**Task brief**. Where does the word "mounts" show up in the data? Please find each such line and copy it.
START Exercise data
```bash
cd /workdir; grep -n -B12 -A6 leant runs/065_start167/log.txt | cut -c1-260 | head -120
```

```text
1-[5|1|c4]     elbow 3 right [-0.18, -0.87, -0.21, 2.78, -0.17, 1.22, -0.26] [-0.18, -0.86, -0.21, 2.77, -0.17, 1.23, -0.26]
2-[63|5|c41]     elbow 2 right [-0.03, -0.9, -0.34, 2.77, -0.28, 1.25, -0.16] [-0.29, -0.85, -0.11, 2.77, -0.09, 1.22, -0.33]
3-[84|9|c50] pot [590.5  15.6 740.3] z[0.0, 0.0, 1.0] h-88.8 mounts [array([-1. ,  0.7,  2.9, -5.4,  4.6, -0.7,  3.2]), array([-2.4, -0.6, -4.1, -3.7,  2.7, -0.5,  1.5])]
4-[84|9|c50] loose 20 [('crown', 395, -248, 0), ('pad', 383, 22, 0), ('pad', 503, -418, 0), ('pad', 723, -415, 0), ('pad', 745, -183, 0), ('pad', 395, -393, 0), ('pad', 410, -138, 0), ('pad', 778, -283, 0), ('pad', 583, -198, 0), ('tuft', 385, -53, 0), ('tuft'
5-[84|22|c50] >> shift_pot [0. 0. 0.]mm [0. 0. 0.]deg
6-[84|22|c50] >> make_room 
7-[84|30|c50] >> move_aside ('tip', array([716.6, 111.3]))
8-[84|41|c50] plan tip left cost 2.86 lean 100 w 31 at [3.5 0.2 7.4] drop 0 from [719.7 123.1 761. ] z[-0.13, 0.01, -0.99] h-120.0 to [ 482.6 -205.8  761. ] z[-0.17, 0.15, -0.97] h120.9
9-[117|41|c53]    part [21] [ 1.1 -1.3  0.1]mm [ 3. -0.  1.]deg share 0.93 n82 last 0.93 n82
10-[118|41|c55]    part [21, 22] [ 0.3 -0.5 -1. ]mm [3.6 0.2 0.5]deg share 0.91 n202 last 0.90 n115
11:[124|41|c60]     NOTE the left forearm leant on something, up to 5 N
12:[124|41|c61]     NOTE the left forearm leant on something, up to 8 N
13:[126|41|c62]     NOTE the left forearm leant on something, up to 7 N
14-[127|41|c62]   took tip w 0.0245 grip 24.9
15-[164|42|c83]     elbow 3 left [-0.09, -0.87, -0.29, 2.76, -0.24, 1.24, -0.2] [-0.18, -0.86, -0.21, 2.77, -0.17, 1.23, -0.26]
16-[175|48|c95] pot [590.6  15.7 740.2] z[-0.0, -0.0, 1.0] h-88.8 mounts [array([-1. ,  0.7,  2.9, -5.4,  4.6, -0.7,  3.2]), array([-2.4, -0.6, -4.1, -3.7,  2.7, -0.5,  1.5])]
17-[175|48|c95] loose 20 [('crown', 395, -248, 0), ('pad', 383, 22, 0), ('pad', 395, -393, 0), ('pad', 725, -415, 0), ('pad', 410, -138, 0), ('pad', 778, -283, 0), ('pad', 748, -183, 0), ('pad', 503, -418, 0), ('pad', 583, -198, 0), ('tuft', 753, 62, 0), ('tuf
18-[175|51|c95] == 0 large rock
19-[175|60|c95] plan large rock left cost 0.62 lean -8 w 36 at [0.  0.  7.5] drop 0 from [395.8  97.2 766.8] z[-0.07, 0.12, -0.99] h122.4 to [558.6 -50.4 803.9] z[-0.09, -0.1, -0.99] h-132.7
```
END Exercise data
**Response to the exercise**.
3-[84|9|c50] pot [590.5  15.6 740.3] z[0.0, 0.0, 1.0] h-88.8 mounts [array([-1. ,  0.7,  2.9, -5.4,  4.6, -0.7,  3.2]), array([-2.4, -0.6, -4.1, -3.7,  2.7, -0.5,  1.5])]
16-[175|48|c95] pot [590.6  15.7 740.2] z[-0.0, -0.0, 1.0] h-88.8 mounts [array([-1. ,  0.7,  2.9, -5.4,  4.6, -0.7,  3.2]), array([-2.4, -0.6, -4.1, -3.7,  2.7, -0.5,  1.5])]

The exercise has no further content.